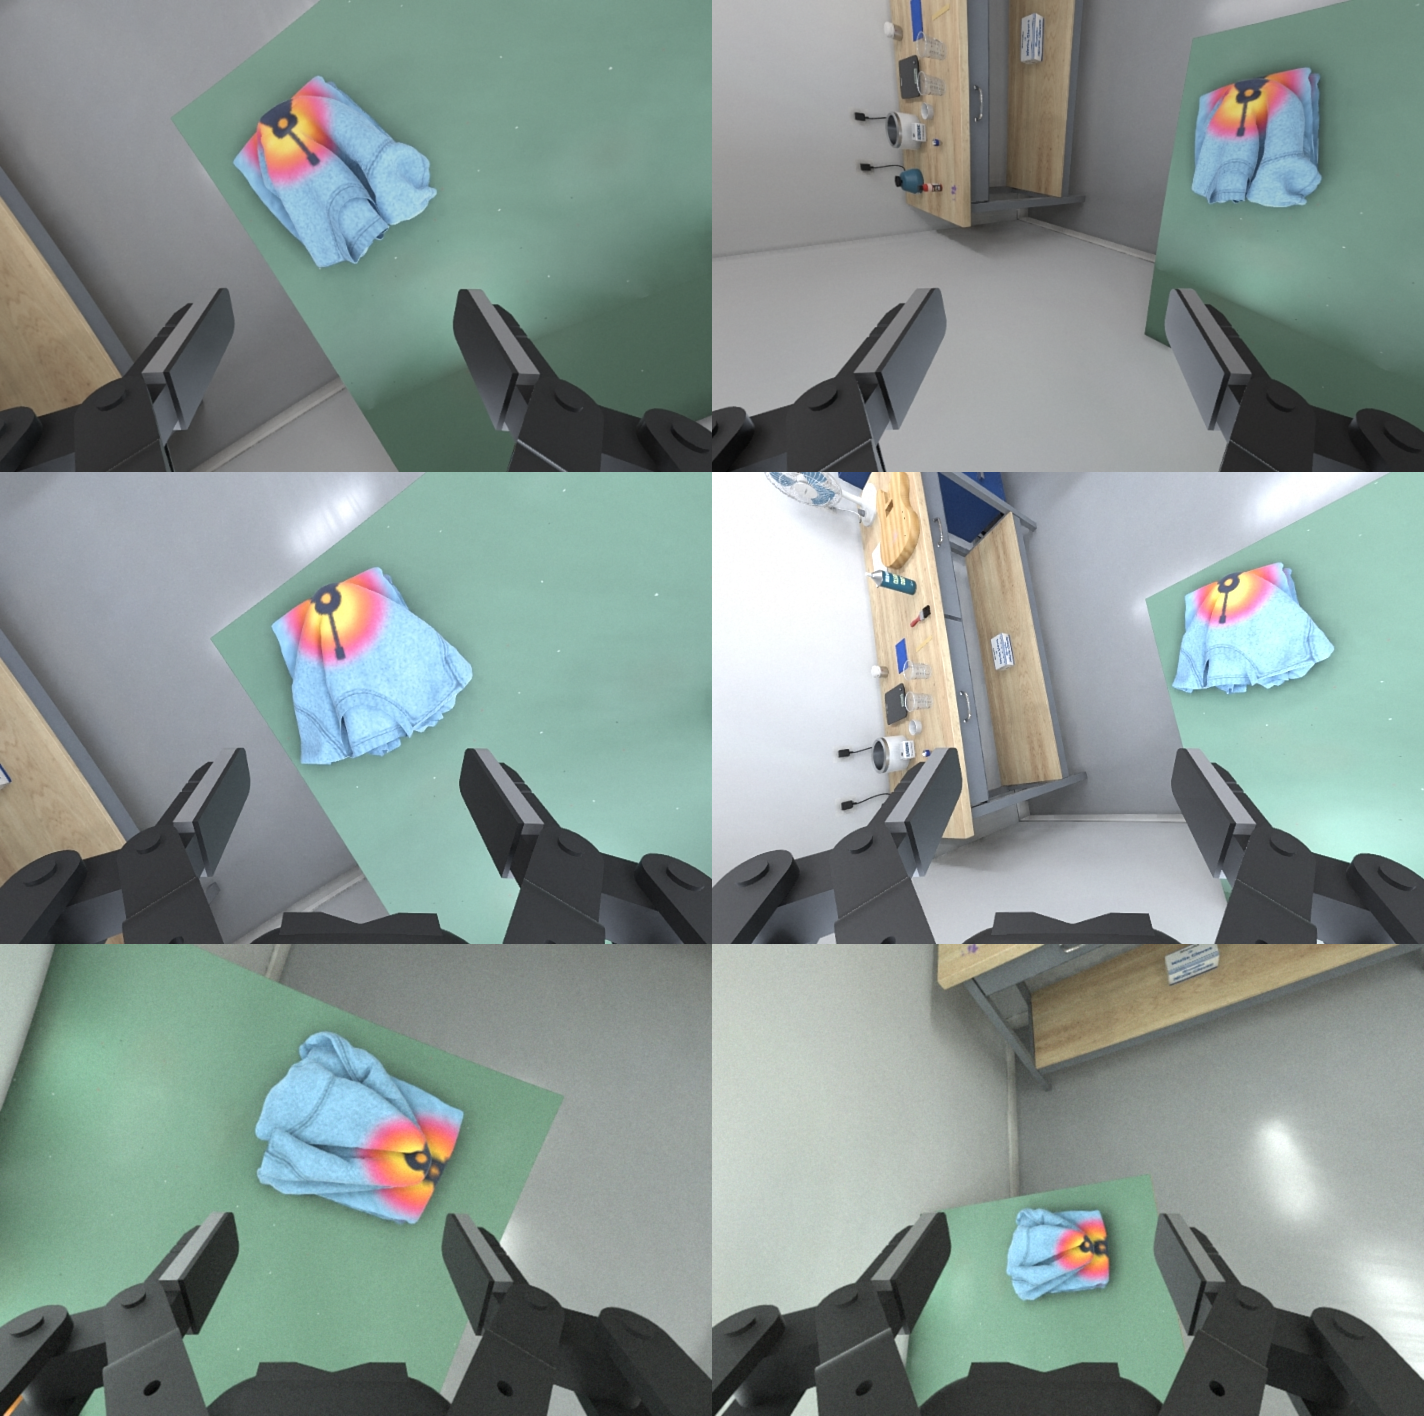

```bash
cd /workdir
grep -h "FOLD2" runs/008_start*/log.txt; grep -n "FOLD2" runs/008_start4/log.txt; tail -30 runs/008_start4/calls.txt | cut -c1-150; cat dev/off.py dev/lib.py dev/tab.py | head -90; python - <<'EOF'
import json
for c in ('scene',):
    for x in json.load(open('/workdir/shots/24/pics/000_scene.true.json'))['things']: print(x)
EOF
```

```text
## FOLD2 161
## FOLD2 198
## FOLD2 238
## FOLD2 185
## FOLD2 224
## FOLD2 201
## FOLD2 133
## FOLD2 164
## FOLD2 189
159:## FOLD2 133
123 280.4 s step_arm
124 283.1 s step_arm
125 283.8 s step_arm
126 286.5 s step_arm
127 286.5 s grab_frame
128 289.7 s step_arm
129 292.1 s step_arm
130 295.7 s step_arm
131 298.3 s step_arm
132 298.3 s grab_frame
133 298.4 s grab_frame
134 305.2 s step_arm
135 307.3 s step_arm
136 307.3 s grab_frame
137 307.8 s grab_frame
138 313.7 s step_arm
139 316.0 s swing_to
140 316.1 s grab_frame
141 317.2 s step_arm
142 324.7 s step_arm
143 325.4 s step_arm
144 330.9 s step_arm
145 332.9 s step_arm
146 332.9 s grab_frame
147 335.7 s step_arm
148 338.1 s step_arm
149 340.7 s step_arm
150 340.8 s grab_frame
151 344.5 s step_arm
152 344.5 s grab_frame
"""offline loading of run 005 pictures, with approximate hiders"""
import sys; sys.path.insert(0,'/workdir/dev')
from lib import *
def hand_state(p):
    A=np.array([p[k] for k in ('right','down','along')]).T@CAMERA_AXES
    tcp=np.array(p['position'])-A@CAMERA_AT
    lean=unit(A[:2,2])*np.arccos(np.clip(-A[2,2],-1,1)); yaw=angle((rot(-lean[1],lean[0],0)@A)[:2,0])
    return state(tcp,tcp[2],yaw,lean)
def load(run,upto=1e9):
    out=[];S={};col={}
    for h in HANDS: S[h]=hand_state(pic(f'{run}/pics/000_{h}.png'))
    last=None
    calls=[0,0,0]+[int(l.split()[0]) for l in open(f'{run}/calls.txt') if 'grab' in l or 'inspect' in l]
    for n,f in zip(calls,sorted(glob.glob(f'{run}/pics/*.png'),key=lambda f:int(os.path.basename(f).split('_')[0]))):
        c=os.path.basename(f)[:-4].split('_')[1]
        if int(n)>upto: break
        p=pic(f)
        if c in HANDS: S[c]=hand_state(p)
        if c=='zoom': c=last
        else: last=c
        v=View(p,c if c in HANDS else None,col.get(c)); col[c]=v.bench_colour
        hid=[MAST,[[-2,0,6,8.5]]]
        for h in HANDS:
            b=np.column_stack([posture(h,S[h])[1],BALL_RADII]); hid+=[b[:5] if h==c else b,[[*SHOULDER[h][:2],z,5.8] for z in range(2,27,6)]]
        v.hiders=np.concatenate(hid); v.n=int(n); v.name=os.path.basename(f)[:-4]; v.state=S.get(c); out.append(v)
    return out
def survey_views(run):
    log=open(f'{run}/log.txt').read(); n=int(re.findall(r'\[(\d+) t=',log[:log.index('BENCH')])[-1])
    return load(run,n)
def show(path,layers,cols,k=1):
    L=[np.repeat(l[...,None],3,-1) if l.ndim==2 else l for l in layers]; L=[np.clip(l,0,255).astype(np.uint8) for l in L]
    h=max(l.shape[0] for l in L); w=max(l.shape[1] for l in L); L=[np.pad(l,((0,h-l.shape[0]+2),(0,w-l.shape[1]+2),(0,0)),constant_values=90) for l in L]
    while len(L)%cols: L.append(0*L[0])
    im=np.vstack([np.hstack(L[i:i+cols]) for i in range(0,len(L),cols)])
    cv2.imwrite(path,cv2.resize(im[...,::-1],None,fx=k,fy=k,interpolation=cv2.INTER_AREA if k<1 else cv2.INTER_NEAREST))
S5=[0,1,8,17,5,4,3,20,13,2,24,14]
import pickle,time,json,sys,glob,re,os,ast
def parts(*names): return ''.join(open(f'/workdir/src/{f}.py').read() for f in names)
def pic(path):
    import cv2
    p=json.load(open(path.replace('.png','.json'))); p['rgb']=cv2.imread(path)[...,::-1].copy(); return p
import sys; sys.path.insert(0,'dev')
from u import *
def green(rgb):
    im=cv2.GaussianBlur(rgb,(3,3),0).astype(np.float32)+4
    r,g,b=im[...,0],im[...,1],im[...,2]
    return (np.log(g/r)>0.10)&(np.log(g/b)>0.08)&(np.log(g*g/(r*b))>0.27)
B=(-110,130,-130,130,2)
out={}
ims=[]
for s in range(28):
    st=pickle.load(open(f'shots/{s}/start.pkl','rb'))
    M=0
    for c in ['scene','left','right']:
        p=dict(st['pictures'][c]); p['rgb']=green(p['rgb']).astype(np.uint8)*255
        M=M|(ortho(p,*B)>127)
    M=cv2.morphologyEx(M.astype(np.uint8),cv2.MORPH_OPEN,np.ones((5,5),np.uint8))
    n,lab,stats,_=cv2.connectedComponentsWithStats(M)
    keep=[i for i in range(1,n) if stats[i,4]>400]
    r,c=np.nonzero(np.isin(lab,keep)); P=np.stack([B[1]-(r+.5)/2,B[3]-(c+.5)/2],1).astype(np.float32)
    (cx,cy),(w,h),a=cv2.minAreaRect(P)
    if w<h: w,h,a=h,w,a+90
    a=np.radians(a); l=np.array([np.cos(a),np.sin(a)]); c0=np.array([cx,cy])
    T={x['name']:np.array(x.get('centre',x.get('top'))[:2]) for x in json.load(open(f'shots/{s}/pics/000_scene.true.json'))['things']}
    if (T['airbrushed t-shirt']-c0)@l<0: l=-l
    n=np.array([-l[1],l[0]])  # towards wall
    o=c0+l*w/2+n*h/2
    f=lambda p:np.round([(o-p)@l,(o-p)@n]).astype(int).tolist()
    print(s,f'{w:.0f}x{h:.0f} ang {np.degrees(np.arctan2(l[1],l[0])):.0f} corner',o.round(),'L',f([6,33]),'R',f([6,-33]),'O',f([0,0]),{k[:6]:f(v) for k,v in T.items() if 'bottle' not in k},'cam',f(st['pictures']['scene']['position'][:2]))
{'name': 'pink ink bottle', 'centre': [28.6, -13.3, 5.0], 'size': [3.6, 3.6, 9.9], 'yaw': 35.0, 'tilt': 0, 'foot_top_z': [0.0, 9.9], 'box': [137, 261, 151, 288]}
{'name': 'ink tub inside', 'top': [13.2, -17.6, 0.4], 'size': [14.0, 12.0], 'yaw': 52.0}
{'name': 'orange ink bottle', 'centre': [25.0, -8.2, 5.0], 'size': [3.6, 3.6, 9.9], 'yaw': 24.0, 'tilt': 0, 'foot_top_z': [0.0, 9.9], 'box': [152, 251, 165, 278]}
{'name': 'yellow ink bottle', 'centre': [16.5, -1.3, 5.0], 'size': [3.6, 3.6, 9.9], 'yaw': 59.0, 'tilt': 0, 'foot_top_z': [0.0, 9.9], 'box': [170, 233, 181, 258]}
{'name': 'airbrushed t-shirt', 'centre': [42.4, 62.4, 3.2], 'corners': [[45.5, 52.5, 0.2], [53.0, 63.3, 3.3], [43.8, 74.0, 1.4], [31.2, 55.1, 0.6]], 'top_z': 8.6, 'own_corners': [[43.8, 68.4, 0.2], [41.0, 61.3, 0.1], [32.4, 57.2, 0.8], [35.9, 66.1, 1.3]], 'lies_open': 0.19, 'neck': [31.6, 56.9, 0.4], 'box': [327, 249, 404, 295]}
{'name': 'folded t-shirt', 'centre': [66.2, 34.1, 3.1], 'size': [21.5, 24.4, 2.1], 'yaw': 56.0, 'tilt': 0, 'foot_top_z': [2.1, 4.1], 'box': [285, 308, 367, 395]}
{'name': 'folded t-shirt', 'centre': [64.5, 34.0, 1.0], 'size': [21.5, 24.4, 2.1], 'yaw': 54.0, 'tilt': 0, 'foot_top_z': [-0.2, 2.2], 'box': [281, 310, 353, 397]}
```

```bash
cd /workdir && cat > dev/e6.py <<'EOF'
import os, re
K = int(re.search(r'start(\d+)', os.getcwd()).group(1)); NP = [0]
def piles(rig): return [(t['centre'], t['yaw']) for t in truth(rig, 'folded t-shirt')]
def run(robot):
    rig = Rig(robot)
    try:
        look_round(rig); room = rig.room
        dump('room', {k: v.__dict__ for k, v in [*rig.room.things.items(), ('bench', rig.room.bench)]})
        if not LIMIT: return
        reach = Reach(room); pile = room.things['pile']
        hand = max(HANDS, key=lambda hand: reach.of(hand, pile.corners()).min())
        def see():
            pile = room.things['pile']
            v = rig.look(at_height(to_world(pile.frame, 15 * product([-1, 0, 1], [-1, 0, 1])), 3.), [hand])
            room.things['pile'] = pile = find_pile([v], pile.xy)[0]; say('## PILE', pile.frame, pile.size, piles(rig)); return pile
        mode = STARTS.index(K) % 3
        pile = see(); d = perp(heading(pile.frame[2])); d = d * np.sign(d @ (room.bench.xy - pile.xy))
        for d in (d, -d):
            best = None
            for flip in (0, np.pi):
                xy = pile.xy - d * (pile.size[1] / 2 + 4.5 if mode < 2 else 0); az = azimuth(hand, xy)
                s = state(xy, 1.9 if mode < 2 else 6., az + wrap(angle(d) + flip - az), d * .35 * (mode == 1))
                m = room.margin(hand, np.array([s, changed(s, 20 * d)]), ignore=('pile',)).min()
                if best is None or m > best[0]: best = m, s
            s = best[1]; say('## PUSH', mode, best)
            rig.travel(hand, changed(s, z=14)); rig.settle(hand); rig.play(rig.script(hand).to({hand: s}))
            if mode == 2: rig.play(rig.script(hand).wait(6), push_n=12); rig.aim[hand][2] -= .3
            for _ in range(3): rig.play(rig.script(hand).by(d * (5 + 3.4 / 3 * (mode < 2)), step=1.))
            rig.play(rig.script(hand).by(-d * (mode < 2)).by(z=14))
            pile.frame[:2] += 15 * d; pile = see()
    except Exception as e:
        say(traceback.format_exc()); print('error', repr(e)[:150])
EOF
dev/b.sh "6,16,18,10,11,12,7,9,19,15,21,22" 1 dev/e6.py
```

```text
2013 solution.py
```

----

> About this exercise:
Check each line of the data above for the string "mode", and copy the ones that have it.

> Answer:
        mode = STARTS.index(K) % 3
                xy = pile.xy - d * (pile.size[1] / 2 + 4.5 if mode < 2 else 0); az = azimuth(hand, xy)
                s = state(xy, 1.9 if mode < 2 else 6., az + wrap(angle(d) + flip - az), d * .35 * (mode == 1))
            s = best[1]; say('## PUSH', mode, best)
            if mode == 2: rig.play(rig.script(hand).wait(6), push_n=12); rig.aim[hand][2] -= .3
            for _ in range(3): rig.play(rig.script(hand).by(d * (5 + 3.4 / 3 * (mode < 2)), step=1.))
            rig.play(rig.script(hand).by(-d * (mode < 2)).by(z=14))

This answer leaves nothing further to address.